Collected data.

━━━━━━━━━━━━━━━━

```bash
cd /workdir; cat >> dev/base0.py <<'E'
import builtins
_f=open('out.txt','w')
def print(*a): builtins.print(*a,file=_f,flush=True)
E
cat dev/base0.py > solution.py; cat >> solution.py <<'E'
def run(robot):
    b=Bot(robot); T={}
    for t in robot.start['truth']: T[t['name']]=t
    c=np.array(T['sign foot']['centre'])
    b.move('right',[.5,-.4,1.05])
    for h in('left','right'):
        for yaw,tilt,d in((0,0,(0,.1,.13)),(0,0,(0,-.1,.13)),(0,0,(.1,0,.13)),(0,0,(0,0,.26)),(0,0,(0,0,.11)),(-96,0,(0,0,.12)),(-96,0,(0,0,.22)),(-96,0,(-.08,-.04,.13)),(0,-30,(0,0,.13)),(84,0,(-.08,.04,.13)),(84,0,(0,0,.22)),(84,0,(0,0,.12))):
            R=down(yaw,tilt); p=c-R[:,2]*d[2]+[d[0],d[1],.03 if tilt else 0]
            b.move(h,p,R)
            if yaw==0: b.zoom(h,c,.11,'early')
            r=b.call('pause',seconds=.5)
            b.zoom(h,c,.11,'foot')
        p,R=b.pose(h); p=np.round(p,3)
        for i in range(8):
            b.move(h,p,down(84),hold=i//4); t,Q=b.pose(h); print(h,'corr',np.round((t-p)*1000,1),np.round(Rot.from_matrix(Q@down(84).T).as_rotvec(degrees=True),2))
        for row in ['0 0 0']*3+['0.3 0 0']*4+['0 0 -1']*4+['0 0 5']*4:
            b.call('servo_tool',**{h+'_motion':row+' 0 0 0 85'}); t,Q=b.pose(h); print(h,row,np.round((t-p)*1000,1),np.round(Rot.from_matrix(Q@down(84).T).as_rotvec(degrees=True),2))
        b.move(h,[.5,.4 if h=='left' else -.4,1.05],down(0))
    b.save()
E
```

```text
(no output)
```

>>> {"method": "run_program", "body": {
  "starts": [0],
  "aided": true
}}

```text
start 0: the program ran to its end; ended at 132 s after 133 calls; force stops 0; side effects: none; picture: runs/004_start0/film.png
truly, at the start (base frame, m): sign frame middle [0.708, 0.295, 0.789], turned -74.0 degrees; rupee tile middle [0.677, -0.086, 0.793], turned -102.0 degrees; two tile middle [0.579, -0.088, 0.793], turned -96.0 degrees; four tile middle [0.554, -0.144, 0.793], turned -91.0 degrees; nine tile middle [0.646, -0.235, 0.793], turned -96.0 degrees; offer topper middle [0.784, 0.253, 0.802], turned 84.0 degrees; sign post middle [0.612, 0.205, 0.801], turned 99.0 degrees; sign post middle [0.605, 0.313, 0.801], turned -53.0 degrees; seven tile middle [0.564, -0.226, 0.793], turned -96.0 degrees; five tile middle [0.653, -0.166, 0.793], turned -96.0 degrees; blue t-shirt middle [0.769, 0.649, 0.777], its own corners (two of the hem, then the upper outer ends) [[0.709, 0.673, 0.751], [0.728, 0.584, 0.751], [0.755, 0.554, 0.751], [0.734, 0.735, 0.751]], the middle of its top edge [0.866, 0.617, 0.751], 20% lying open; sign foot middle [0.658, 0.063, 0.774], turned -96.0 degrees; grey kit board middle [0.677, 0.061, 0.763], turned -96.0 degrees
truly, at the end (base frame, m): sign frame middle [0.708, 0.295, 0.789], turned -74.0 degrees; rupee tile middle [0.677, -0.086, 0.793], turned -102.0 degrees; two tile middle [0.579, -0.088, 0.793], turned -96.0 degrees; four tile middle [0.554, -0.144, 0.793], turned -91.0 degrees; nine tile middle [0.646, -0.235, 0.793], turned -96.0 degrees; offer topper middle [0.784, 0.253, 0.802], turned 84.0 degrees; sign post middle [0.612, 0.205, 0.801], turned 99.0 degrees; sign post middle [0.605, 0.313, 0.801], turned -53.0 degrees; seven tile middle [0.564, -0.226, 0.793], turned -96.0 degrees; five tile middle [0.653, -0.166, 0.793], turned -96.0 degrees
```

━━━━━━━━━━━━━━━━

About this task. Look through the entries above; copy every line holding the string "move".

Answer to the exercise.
    b.move('right',[.5,-.4,1.05])
            b.move(h,p,R)
            b.move(h,p,down(84),hold=i//4); t,Q=b.pose(h); print(h,'corr',np.round((t-p)*1000,1),np.round(Rot.from_matrix(Q@down(84).T).as_rotvec(degrees=True),2))
        b.move(h,[.5,.4 if h=='left' else -.4,1.05],down(0))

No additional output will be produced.